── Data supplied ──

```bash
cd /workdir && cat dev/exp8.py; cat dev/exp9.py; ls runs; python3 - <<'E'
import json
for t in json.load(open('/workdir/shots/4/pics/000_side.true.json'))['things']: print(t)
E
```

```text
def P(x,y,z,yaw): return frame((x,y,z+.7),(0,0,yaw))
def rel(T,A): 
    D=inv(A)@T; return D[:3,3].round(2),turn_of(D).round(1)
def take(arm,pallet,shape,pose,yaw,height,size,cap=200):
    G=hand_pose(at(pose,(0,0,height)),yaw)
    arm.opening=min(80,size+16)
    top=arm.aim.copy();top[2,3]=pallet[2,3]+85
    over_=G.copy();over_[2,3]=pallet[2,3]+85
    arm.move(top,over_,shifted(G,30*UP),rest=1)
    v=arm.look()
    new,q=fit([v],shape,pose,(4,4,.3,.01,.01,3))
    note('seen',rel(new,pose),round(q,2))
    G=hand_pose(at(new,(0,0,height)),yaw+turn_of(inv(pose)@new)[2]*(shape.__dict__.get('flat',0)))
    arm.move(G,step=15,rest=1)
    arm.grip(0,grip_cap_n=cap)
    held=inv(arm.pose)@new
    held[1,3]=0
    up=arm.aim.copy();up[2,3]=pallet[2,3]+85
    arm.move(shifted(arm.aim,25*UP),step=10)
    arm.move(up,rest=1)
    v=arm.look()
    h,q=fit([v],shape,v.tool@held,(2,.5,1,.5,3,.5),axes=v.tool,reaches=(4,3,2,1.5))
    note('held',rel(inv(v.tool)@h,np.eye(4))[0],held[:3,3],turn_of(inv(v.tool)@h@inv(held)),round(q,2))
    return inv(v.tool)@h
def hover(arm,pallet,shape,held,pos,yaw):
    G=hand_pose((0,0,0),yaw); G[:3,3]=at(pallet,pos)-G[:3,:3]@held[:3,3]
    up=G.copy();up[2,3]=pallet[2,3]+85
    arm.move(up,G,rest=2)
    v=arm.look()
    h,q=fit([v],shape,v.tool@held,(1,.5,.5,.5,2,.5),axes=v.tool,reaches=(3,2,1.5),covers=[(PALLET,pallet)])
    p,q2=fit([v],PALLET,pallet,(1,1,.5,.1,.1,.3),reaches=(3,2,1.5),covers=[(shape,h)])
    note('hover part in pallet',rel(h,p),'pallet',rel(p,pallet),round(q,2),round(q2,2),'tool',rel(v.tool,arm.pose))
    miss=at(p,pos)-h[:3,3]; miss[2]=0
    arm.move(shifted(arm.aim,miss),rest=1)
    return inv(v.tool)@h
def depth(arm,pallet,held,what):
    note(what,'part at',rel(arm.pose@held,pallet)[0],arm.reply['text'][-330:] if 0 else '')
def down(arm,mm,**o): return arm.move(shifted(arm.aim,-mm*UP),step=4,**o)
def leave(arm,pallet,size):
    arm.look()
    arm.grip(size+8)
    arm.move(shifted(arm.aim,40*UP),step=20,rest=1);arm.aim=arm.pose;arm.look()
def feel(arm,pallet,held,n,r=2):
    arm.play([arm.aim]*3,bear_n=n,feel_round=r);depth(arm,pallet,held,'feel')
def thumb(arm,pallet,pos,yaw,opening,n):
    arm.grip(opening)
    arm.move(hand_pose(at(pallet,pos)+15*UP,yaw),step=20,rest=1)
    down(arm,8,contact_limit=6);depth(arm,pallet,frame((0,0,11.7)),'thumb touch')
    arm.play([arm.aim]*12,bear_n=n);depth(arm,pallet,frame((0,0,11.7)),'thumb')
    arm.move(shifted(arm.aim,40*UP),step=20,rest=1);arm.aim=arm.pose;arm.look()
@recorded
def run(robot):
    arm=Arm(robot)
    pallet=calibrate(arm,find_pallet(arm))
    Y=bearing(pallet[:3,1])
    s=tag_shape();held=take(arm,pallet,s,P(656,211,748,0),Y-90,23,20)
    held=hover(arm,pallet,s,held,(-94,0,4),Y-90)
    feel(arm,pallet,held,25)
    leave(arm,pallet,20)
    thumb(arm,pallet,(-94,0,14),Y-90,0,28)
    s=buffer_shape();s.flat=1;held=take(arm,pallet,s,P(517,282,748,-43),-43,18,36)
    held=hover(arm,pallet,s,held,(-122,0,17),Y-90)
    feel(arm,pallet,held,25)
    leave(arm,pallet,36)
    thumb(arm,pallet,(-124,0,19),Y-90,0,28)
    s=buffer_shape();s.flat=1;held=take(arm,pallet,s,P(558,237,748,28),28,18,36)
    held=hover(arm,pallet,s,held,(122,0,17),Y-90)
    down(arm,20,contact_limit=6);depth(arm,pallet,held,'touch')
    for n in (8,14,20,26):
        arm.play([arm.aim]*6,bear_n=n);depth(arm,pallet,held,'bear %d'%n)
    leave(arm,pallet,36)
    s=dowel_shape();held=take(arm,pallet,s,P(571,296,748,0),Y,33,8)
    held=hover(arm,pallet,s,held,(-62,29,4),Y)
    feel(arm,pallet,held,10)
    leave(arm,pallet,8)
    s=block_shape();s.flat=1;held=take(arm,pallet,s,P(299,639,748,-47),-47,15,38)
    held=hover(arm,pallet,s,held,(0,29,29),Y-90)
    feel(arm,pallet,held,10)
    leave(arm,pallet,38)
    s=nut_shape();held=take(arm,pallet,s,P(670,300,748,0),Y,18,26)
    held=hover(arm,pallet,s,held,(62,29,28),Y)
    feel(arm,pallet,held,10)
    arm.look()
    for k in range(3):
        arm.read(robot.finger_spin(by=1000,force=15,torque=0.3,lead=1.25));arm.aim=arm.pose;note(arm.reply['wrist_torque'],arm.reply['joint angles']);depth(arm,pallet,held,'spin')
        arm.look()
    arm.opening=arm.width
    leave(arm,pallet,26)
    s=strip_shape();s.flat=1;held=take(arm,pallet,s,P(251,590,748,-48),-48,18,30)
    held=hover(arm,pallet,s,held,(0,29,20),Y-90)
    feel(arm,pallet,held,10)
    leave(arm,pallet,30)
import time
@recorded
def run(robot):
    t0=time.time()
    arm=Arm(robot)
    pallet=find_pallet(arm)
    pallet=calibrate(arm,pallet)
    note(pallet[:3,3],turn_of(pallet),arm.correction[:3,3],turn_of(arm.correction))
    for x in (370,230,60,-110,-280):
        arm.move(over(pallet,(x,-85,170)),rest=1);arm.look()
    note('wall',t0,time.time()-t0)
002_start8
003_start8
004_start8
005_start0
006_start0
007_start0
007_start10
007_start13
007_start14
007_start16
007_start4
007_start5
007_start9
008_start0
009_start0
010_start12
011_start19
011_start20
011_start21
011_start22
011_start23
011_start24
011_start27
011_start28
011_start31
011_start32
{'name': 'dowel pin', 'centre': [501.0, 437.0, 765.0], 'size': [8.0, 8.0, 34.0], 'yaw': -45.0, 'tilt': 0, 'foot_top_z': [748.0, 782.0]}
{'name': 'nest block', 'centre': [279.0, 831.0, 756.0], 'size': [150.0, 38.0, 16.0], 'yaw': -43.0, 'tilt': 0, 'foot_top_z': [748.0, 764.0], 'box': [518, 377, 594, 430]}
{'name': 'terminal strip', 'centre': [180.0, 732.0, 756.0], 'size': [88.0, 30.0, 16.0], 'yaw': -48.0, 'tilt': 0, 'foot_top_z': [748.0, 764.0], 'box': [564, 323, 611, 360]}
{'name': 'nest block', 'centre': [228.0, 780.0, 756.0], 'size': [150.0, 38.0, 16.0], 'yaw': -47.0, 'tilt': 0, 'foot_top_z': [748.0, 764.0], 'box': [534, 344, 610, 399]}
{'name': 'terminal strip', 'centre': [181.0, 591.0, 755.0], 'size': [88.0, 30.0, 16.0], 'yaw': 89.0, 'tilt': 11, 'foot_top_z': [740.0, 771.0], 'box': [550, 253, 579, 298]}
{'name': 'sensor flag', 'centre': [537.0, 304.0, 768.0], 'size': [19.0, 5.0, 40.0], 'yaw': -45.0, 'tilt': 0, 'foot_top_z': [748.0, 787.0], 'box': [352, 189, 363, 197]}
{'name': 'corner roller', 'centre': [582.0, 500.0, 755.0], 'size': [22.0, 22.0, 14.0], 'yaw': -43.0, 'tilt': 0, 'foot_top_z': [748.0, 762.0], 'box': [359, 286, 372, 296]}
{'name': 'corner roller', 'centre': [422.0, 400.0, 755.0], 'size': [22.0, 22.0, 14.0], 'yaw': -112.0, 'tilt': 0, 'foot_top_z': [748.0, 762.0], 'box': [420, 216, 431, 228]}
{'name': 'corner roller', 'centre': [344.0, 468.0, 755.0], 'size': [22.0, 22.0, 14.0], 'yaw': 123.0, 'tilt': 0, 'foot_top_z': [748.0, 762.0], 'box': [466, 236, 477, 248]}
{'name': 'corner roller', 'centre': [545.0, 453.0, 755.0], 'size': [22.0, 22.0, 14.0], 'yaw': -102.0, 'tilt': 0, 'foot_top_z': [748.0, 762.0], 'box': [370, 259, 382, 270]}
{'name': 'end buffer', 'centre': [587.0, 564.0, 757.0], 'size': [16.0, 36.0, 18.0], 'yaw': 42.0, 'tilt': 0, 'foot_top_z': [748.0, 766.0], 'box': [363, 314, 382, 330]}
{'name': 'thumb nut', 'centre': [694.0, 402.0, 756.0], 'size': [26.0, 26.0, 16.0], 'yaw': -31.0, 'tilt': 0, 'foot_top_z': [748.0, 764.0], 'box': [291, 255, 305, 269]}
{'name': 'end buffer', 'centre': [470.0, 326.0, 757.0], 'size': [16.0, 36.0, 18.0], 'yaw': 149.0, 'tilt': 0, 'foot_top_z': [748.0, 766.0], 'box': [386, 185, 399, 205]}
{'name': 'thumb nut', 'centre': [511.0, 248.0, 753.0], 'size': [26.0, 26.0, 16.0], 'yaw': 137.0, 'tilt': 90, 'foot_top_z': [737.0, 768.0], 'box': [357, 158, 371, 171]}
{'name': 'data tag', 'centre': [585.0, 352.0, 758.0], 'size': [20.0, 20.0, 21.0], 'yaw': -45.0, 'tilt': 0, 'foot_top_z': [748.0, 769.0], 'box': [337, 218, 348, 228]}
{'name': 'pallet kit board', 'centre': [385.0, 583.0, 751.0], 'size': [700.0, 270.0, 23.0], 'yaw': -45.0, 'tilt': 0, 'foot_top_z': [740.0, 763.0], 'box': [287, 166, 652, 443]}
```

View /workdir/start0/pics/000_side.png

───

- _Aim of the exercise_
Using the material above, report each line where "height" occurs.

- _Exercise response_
def take(arm,pallet,shape,pose,yaw,height,size,cap=200):
    G=hand_pose(at(pose,(0,0,height)),yaw)
    G=hand_pose(at(new,(0,0,height)),yaw+turn_of(inv(pose)@new)[2]*(shape.__dict__.get('flat',0)))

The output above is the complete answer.